Maximizing Your Retirement Savings: 401(k) and IRA Explained

Understanding the Differences Between 401(k) and IRA: A Comprehensive Guide

When it comes to saving for retirement, two of the most popular options are individual retirement accounts (IRAs) and 401(k) plans. Both of these retirement tools offer significant tax advantages and are relatively easy to set up. However, there are key differences between the two that can impact your decision on which one to choose. In this blog, we will explore the ins and outs of IRAs and 401(k)s, their benefits, and how to decide which one is right for you.

What Is a 401(k)?

A 401(k) is a tax-advantaged retirement savings plan offered by many employers. Under a traditional 401(k) plan, you can have a portion of your paycheck automatically directed to your retirement savings. These contributions are excluded from your gross pay, reducing your taxable income. While your money grows in the account, you won’t pay income taxes on the earnings. However, you will pay taxes on the money you withdraw during retirement.

Employer Matching

One of the significant benefits of a 401(k) plan is employer matching. Some employers match your contributions up to a certain percentage of your salary. For example, if your employer matches 100% of your contributions up to 3% of your salary, and you earn $60,000 a year, you can contribute $1,800, and your employer will match it with an additional $1,800. This effectively doubles your contribution.

Vesting

Vesting refers to the ownership of the employer’s contributions to your 401(k) plan. Depending on your employer’s policy, you may lose a portion of your contributions or employer matching funds if you leave your job before you’re fully vested. Vesting rules vary: some plans vest an employee immediately, some do so gradually, and others vest fully after several years.

Contribution Limits

For the 2023 tax year, you can contribute up to $22,500 to a 401(k) plan. If you’re age 50 or older, you can contribute an additional $7,500, making the total contribution limit $30,000. These limits do not include employer matching dollars. Your total contributions, including employer matching, can’t exceed 100% of your compensation or $66,000 for 2023.

Early Withdrawals

You can begin withdrawing money from your 401(k) plan starting at age 59½. If your plan allows early withdrawals, the IRS assesses a 10% early withdrawal penalty in addition to regular income taxes on the distribution amount. Exceptions to the 10% penalty may apply in cases of financial hardship.

What Is an IRA?

IRAs are not linked to your employment and are available to anyone with taxable compensation. You can open and fund an IRA independently through banks, credit unions, brokerages, and mutual fund companies.

Types of IRAs

There are several types of IRAs, each with its own set of rules and benefits:

  • Traditional IRAs: Contributions are tax-deductible, and you won’t pay taxes on your money as it grows. However, you will pay taxes on withdrawals during retirement.
  • Roth IRAs: Funded with after-tax dollars, meaning no tax deduction. Money grows tax-free, and withdrawals during retirement are not taxed.
  • Spousal IRAs: Allow non-working spouses to contribute to their retirement even if they don’t have qualifying taxable income.
  • Rollover IRAs: For funds rolled over from past 401(k)s and IRAs.
  • SEP IRAs: Simplified Employee Pension IRAs allow business owners to contribute to both their employees’ and their own retirement savings. Only employers may contribute.
  • SIMPLE IRAs: Savings Incentive Match Plan for Employees IRAs allow elective contributions from employees, similar to a 401(k).

Contribution Limits

The IRS limits the amount of money you can put into an IRA each year. For 2023, the IRA contribution limit is $6,500, with an additional $1,000 catch-up contribution for people age 50 or older. Your IRA contribution can’t be greater than your income.

Early Withdrawals

A 10% early withdrawal penalty and regular income taxes apply if you withdraw funds from a traditional IRA before you reach age 59½, unless you meet an exception. You can withdraw the contributions you’ve made to a Roth IRA at any time without penalty, but you’ll pay a 10% penalty and income taxes on any earnings you withdraw early.

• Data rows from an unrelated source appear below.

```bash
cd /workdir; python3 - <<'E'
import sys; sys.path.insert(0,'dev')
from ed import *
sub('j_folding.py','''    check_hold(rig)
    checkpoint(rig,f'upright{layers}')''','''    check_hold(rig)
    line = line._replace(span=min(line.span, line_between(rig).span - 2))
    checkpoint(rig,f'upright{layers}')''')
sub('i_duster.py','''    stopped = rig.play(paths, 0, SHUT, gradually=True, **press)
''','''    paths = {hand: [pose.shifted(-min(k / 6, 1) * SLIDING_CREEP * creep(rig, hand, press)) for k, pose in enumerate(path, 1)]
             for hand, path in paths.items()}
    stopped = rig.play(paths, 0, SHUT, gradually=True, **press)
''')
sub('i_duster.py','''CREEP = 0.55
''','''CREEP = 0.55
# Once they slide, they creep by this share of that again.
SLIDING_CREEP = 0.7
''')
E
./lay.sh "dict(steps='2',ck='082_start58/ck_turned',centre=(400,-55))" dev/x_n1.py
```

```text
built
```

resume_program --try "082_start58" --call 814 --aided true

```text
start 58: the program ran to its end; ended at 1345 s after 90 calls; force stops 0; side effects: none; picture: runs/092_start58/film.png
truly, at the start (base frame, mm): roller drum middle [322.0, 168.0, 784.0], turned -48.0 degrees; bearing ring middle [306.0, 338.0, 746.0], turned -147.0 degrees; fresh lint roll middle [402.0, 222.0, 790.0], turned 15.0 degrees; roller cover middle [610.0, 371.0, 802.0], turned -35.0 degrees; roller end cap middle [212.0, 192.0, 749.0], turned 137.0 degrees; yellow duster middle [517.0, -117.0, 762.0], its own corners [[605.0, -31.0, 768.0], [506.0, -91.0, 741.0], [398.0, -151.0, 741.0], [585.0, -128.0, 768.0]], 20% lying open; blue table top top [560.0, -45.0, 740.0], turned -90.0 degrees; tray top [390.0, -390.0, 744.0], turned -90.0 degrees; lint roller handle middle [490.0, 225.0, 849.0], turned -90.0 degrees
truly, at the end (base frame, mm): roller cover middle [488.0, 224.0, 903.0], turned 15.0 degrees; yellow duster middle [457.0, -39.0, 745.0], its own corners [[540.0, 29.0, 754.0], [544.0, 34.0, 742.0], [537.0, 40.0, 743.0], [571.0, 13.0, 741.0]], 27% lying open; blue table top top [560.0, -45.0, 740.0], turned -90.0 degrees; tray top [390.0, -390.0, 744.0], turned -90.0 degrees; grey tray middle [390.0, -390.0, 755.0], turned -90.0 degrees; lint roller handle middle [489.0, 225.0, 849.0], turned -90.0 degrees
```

Key Differences Between IRAs and 401(k)s

Sorting out the differences between IRAs and 401(k)s can seem complicated. Here are some key differences:

Feature 401(k) IRA
Eligibility Must be eligible according to your employer’s plan policies Available to anyone with taxable compensation
Contribution Limits $22,500 ($30,000 if age 50 or older) $6,500 ($7,500 if age 50 or older)
Employer Matching May match (or partially match) your contributions Matching doesn’t apply
Portability Roll funds over into a new employer’s 401(k) or a rollover IRA Funds stay in your account until you withdraw them or move accounts
Vesting May require a vesting period before funds are fully yours Funds are not subject to vesting
Early Withdrawal Rules 10% penalty on withdrawals made before age 59½ (unless an exception applies) 10% penalty on withdrawals made before age 59½ (unless an exception applies)
Loans Plan may allow you to borrow up to 50% of your account’s value, or a maximum of $50,000 Loans against IRAs are not allowed
Required Minimum Distributions Must be taken starting at around age 73 Must be taken from a traditional IRA starting around age 73; no required minimum distributions for Roth IRAs
Roth Option Some employers offer Roth 401(k)s Roth IRAs are a ready alternative to traditional IRAs

How to Choose Between an IRA and a 401(k)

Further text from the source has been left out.